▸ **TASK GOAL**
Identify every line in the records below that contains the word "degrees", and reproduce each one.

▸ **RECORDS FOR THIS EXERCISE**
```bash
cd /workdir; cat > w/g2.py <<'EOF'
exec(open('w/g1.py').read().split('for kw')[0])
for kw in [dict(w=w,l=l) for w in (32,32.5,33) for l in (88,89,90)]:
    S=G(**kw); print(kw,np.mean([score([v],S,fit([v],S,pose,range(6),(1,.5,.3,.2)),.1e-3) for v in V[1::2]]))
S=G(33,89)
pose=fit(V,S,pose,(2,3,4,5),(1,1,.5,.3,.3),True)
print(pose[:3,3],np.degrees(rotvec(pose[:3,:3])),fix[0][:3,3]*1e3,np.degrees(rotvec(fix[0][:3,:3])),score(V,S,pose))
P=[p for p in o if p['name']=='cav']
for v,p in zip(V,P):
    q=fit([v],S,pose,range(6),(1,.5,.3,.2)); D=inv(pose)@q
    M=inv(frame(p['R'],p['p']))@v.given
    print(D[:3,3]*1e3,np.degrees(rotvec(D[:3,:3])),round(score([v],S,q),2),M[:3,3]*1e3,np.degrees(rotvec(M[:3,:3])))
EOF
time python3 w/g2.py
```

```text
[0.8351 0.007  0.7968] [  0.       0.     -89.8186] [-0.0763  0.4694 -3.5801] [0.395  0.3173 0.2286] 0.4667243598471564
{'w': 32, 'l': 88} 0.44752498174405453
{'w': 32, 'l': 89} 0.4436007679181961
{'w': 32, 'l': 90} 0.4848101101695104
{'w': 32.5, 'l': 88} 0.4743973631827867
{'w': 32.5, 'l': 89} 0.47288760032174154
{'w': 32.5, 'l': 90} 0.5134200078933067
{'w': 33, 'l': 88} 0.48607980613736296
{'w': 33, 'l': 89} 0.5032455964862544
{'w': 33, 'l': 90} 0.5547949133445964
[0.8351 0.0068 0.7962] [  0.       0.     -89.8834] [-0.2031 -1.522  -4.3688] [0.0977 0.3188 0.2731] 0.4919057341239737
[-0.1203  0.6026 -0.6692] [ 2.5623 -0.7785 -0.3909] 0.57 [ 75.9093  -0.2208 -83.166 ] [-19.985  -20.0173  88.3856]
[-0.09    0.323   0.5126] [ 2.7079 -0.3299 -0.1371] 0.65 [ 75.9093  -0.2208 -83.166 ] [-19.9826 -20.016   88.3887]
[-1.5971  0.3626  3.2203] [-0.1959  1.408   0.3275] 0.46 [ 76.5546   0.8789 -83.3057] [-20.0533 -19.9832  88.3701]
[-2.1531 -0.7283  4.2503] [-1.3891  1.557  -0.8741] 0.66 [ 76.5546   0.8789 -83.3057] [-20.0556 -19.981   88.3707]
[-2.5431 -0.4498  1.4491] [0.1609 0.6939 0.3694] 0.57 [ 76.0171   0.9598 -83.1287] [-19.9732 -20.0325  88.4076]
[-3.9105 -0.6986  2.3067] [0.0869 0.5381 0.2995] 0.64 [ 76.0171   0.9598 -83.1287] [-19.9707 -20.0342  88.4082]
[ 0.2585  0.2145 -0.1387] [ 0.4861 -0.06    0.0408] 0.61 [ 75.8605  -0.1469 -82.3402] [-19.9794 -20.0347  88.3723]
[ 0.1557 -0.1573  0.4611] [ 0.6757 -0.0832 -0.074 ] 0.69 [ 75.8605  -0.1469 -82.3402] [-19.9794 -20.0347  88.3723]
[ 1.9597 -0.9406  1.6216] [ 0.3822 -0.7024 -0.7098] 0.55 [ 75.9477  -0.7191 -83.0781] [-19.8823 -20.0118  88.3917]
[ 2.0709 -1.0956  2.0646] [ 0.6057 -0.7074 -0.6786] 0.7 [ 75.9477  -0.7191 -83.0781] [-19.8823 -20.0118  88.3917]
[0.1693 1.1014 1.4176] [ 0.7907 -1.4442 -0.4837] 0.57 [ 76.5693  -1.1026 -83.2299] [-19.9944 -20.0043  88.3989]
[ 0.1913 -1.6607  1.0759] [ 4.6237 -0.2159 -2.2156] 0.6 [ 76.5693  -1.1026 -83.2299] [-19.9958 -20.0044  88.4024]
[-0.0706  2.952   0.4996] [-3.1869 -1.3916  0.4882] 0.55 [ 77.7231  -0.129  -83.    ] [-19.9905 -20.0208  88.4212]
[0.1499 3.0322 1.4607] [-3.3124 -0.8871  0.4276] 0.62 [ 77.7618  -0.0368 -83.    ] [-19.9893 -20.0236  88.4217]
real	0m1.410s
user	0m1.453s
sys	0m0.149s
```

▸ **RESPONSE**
print(pose[:3,3],np.degrees(rotvec(pose[:3,:3])),fix[0][:3,3]*1e3,np.degrees(rotvec(fix[0][:3,:3])),score(V,S,pose))
    print(D[:3,3]*1e3,np.degrees(rotvec(D[:3,:3])),round(score([v],S,q),2),M[:3,3]*1e3,np.degrees(rotvec(M[:3,:3])))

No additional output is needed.